The production of cement contributes to 10% of global carbon dioxide (CO2) pollution and 74 to 81% towards the total CO2 pollution by concrete. In addition to that, its low strength-to-weight ratio, high density and thermal conductivity are among the few limitations of heavy weight concrete. Therefore, this study was carried out to provide a solution to these limitations by developing innovative eco-friendly lightweight foamed concrete (LFC) of 1800 kg/m3 density incorporating 20-25% palm oil fuel ash (POFA) and 5-15% eggshell powder (ESP) by weight of total binder as supplementary cementitious material (SCM). The influence of combined utilization of POFA and ESP on the fresh state properties of eco-friendly LFC was determined using the J-ring test.
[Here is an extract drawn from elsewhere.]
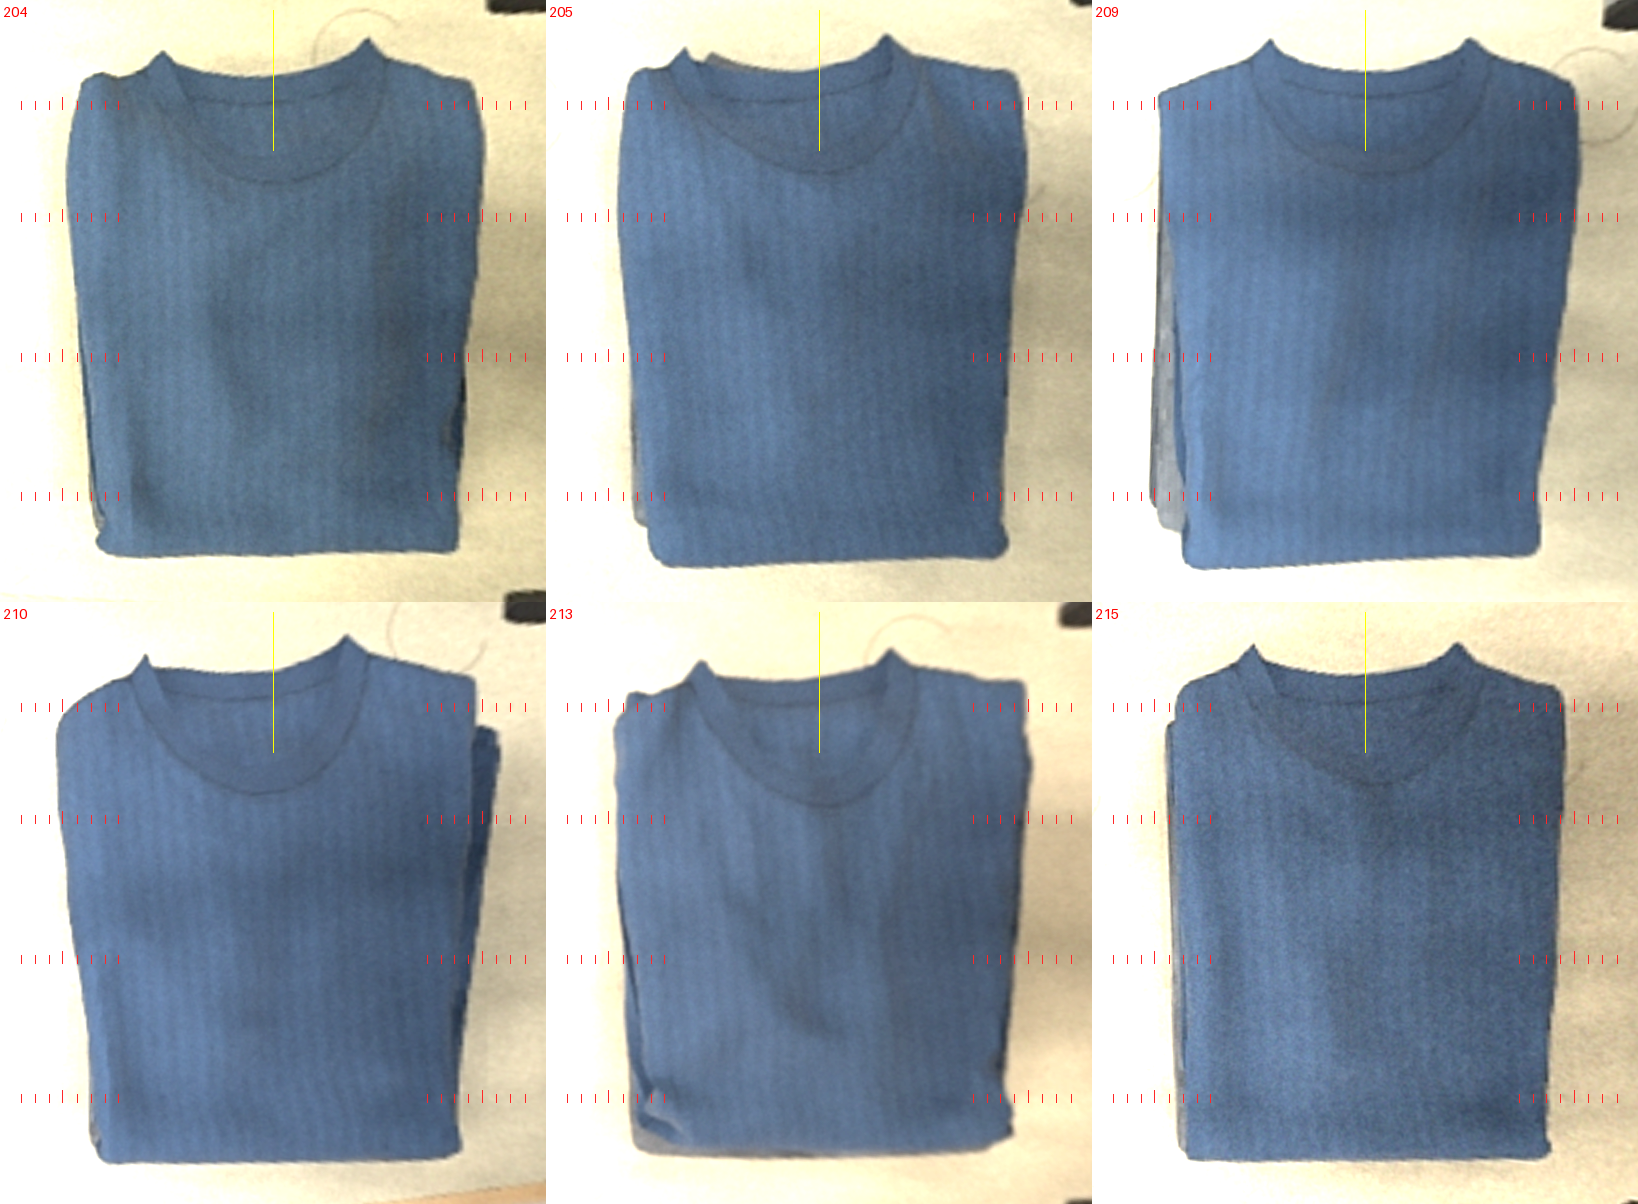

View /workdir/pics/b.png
To determine the mechanical properties, a total of 48 cubes and 24 cylinders were prepared for compressive strength, splitting tensile strength and modulus of elasticity each. A total of 24 panels were prepared to determine the thermal properties in terms of surface temperature and thermal conductivity. Furthermore, to assess the environmental impact and eco-friendliness of the developed LFC, the embodied carbon and eco-strength efficiency was calculated. It was determined that the utilization of POFA and ESP reduced the workability slightly but enhanced the mechanical properties of LFC (17.05 to 22.60 MPa compressive strength and 1.43 to 2.61 MPa tensile strength), thus satisfies the ACI213R requirements for structural lightweight concrete and that it can be used for structural applications. Additionally, the thermal conductivity reduced ranging from 0.55 to 0.63 W/mK compared to 0.82 W/mK achieved by control sample. Furthermore, the developed LFC showed a 16.96 to 33.55% reduction in embodied carbon and exhibited higher eco-strength efficiency between 47.82 and 76.97%. Overall, the combined utilization of POFA and ESP as SCMs not only enhanced the thermo-mechanical performance, makes the sustainable LFC as structural lightweight concrete, but also has reduced the environmental impacts caused by the disposal of POFA and ESP in landfills as well as reducing the total CO2 emissions during the production of eco-friendly LFC.